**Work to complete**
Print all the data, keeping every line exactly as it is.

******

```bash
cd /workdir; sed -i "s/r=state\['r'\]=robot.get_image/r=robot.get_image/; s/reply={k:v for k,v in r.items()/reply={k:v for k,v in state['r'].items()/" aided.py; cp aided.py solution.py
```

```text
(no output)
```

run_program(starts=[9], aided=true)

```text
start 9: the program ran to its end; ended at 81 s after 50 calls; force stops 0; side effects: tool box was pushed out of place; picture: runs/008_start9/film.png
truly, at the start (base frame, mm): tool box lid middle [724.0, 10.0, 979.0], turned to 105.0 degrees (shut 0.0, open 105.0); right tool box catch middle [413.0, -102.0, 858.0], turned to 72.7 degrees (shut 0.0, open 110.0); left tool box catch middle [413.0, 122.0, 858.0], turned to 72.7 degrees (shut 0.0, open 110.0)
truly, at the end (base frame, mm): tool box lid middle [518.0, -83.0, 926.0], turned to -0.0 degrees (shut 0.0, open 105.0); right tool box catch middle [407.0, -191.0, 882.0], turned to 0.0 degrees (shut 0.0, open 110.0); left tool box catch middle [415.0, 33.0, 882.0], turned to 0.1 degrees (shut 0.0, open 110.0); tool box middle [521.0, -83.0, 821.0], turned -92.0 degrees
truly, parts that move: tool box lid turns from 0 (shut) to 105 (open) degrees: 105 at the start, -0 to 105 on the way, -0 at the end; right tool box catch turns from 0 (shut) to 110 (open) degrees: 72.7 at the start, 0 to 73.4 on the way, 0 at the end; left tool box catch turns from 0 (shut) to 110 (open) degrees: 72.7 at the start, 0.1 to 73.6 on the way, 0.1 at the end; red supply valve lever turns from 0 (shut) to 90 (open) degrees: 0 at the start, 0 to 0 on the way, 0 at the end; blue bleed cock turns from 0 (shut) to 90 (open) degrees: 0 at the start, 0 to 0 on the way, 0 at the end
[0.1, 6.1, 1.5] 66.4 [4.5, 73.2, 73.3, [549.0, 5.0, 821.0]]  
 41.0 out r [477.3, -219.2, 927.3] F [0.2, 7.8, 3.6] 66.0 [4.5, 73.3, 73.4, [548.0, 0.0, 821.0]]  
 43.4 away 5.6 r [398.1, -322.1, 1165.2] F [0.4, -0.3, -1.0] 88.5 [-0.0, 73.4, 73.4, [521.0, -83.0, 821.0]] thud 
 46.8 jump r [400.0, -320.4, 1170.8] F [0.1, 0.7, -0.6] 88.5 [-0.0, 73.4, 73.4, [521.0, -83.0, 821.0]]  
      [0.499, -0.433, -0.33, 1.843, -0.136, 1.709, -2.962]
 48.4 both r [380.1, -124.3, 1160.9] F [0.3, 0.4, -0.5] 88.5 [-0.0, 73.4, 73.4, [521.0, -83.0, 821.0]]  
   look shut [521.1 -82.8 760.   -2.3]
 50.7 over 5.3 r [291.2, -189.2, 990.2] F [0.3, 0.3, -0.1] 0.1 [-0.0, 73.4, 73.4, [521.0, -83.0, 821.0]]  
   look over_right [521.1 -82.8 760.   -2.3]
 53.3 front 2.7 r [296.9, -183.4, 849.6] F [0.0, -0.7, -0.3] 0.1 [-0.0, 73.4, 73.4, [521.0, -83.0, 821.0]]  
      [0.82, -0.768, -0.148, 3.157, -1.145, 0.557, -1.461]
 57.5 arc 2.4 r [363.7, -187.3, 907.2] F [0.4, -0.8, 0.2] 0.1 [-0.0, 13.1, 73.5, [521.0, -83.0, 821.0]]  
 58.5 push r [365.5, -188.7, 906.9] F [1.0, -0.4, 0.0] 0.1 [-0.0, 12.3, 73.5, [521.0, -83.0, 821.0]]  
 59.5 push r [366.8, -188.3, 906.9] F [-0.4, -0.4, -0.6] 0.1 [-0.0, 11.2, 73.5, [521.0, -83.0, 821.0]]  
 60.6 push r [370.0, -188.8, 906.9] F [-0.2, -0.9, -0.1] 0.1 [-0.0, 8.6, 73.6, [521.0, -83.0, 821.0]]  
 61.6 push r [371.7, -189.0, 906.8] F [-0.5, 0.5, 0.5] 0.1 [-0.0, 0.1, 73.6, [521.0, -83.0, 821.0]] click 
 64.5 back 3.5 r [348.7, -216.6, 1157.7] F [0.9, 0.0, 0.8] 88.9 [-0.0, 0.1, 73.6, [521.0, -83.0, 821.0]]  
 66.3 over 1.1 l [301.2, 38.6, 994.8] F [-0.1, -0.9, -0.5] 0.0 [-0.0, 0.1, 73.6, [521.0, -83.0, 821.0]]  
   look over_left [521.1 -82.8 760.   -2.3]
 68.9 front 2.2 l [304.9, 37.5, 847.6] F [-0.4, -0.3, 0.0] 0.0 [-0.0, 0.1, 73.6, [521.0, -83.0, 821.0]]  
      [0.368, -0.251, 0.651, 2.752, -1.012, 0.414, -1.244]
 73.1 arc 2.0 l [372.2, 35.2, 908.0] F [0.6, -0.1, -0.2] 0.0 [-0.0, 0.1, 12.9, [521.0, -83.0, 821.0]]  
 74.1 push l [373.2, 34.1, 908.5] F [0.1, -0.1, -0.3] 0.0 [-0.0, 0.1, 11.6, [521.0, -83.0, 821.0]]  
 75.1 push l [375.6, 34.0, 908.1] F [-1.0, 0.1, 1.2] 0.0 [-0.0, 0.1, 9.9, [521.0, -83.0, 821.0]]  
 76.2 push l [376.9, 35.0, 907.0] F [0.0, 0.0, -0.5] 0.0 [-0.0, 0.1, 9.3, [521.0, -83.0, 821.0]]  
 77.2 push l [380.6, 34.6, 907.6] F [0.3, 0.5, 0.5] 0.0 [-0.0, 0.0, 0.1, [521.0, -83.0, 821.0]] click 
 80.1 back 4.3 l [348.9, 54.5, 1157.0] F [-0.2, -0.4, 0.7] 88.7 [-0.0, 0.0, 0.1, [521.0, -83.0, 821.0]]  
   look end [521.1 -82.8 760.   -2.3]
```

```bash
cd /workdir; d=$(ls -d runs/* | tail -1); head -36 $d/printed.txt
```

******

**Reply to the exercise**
```bash
cd /workdir; sed -i "s/r=state\['r'\]=robot.get_image/r=robot.get_image/; s/reply={k:v for k,v in r.items()/reply={k:v for k,v in state['r'].items()/" aided.py; cp aided.py solution.py
```

```text
(no output)
```

run_program(starts=[9], aided=true)

```text
start 9: the program ran to its end; ended at 81 s after 50 calls; force stops 0; side effects: tool box was pushed out of place; picture: runs/008_start9/film.png
truly, at the start (base frame, mm): tool box lid middle [724.0, 10.0, 979.0], turned to 105.0 degrees (shut 0.0, open 105.0); right tool box catch middle [413.0, -102.0, 858.0], turned to 72.7 degrees (shut 0.0, open 110.0); left tool box catch middle [413.0, 122.0, 858.0], turned to 72.7 degrees (shut 0.0, open 110.0)
truly, at the end (base frame, mm): tool box lid middle [518.0, -83.0, 926.0], turned to -0.0 degrees (shut 0.0, open 105.0); right tool box catch middle [407.0, -191.0, 882.0], turned to 0.0 degrees (shut 0.0, open 110.0); left tool box catch middle [415.0, 33.0, 882.0], turned to 0.1 degrees (shut 0.0, open 110.0); tool box middle [521.0, -83.0, 821.0], turned -92.0 degrees
truly, parts that move: tool box lid turns from 0 (shut) to 105 (open) degrees: 105 at the start, -0 to 105 on the way, -0 at the end; right tool box catch turns from 0 (shut) to 110 (open) degrees: 72.7 at the start, 0 to 73.4 on the way, 0 at the end; left tool box catch turns from 0 (shut) to 110 (open) degrees: 72.7 at the start, 0.1 to 73.6 on the way, 0.1 at the end; red supply valve lever turns from 0 (shut) to 90 (open) degrees: 0 at the start, 0 to 0 on the way, 0 at the end; blue bleed cock turns from 0 (shut) to 90 (open) degrees: 0 at the start, 0 to 0 on the way, 0 at the end
[0.1, 6.1, 1.5] 66.4 [4.5, 73.2, 73.3, [549.0, 5.0, 821.0]]  
 41.0 out r [477.3, -219.2, 927.3] F [0.2, 7.8, 3.6] 66.0 [4.5, 73.3, 73.4, [548.0, 0.0, 821.0]]  
 43.4 away 5.6 r [398.1, -322.1, 1165.2] F [0.4, -0.3, -1.0] 88.5 [-0.0, 73.4, 73.4, [521.0, -83.0, 821.0]] thud 
 46.8 jump r [400.0, -320.4, 1170.8] F [0.1, 0.7, -0.6] 88.5 [-0.0, 73.4, 73.4, [521.0, -83.0, 821.0]]  
      [0.499, -0.433, -0.33, 1.843, -0.136, 1.709, -2.962]
 48.4 both r [380.1, -124.3, 1160.9] F [0.3, 0.4, -0.5] 88.5 [-0.0, 73.4, 73.4, [521.0, -83.0, 821.0]]  
   look shut [521.1 -82.8 760.   -2.3]
 50.7 over 5.3 r [291.2, -189.2, 990.2] F [0.3, 0.3, -0.1] 0.1 [-0.0, 73.4, 73.4, [521.0, -83.0, 821.0]]  
   look over_right [521.1 -82.8 760.   -2.3]
 53.3 front 2.7 r [296.9, -183.4, 849.6] F [0.0, -0.7, -0.3] 0.1 [-0.0, 73.4, 73.4, [521.0, -83.0, 821.0]]  
      [0.82, -0.768, -0.148, 3.157, -1.145, 0.557, -1.461]
 57.5 arc 2.4 r [363.7, -187.3, 907.2] F [0.4, -0.8, 0.2] 0.1 [-0.0, 13.1, 73.5, [521.0, -83.0, 821.0]]  
 58.5 push r [365.5, -188.7, 906.9] F [1.0, -0.4, 0.0] 0.1 [-0.0, 12.3, 73.5, [521.0, -83.0, 821.0]]  
 59.5 push r [366.8, -188.3, 906.9] F [-0.4, -0.4, -0.6] 0.1 [-0.0, 11.2, 73.5, [521.0, -83.0, 821.0]]  
 60.6 push r [370.0, -188.8, 906.9] F [-0.2, -0.9, -0.1] 0.1 [-0.0, 8.6, 73.6, [521.0, -83.0, 821.0]]  
 61.6 push r [371.7, -189.0, 906.8] F [-0.5, 0.5, 0.5] 0.1 [-0.0, 0.1, 73.6, [521.0, -83.0, 821.0]] click 
 64.5 back 3.5 r [348.7, -216.6, 1157.7] F [0.9, 0.0, 0.8] 88.9 [-0.0, 0.1, 73.6, [521.0, -83.0, 821.0]]  
 66.3 over 1.1 l [301.2, 38.6, 994.8] F [-0.1, -0.9, -0.5] 0.0 [-0.0, 0.1, 73.6, [521.0, -83.0, 821.0]]  
   look over_left [521.1 -82.8 760.   -2.3]
 68.9 front 2.2 l [304.9, 37.5, 847.6] F [-0.4, -0.3, 0.0] 0.0 [-0.0, 0.1, 73.6, [521.0, -83.0, 821.0]]  
      [0.368, -0.251, 0.651, 2.752, -1.012, 0.414, -1.244]
 73.1 arc 2.0 l [372.2, 35.2, 908.0] F [0.6, -0.1, -0.2] 0.0 [-0.0, 0.1, 12.9, [521.0, -83.0, 821.0]]  
 74.1 push l [373.2, 34.1, 908.5] F [0.1, -0.1, -0.3] 0.0 [-0.0, 0.1, 11.6, [521.0, -83.0, 821.0]]  
 75.1 push l [375.6, 34.0, 908.1] F [-1.0, 0.1, 1.2] 0.0 [-0.0, 0.1, 9.9, [521.0, -83.0, 821.0]]  
 76.2 push l [376.9, 35.0, 907.0] F [0.0, 0.0, -0.5] 0.0 [-0.0, 0.1, 9.3, [521.0, -83.0, 821.0]]  
 77.2 push l [380.6, 34.6, 907.6] F [0.3, 0.5, 0.5] 0.0 [-0.0, 0.0, 0.1, [521.0, -83.0, 821.0]] click 
 80.1 back 4.3 l [348.9, 54.5, 1157.0] F [-0.2, -0.4, 0.7] 88.7 [-0.0, 0.0, 0.1, [521.0, -83.0, 821.0]]  
   look end [521.1 -82.8 760.   -2.3]
```

```bash
cd /workdir; d=$(ls -d runs/* | tail -1); head -36 $d/printed.txt
```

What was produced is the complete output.